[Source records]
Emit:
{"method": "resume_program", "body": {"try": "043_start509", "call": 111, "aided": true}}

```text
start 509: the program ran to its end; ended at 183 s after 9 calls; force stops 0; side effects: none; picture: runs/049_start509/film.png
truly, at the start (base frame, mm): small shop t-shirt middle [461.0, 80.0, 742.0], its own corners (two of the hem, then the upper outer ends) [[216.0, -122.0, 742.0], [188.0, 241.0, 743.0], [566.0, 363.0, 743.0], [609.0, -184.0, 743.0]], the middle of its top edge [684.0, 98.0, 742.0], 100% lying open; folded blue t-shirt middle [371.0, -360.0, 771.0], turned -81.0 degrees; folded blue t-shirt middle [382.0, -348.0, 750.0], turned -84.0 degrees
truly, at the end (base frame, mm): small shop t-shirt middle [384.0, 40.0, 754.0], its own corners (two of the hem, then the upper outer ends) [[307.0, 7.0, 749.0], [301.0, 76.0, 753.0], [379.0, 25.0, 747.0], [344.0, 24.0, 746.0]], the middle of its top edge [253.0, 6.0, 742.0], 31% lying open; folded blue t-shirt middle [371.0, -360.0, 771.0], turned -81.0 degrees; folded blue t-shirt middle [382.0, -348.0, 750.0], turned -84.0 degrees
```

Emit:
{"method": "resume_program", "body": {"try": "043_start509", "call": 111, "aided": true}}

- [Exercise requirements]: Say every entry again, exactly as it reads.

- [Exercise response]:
Emit:
{"method": "resume_program", "body": {"try": "043_start509", "call": 111, "aided": true}}

```text
start 509: the program ran to its end; ended at 183 s after 9 calls; force stops 0; side effects: none; picture: runs/049_start509/film.png
truly, at the start (base frame, mm): small shop t-shirt middle [461.0, 80.0, 742.0], its own corners (two of the hem, then the upper outer ends) [[216.0, -122.0, 742.0], [188.0, 241.0, 743.0], [566.0, 363.0, 743.0], [609.0, -184.0, 743.0]], the middle of its top edge [684.0, 98.0, 742.0], 100% lying open; folded blue t-shirt middle [371.0, -360.0, 771.0], turned -81.0 degrees; folded blue t-shirt middle [382.0, -348.0, 750.0], turned -84.0 degrees
truly, at the end (base frame, mm): small shop t-shirt middle [384.0, 40.0, 754.0], its own corners (two of the hem, then the upper outer ends) [[307.0, 7.0, 749.0], [301.0, 76.0, 753.0], [379.0, 25.0, 747.0], [344.0, 24.0, 746.0]], the middle of its top edge [253.0, 6.0, 742.0], 31% lying open; folded blue t-shirt middle [371.0, -360.0, 771.0], turned -81.0 degrees; folded blue t-shirt middle [382.0, -348.0, 750.0], turned -84.0 degrees
```

Emit:
{"method": "resume_program", "body": {"try": "043_start509", "call": 111, "aided": true}}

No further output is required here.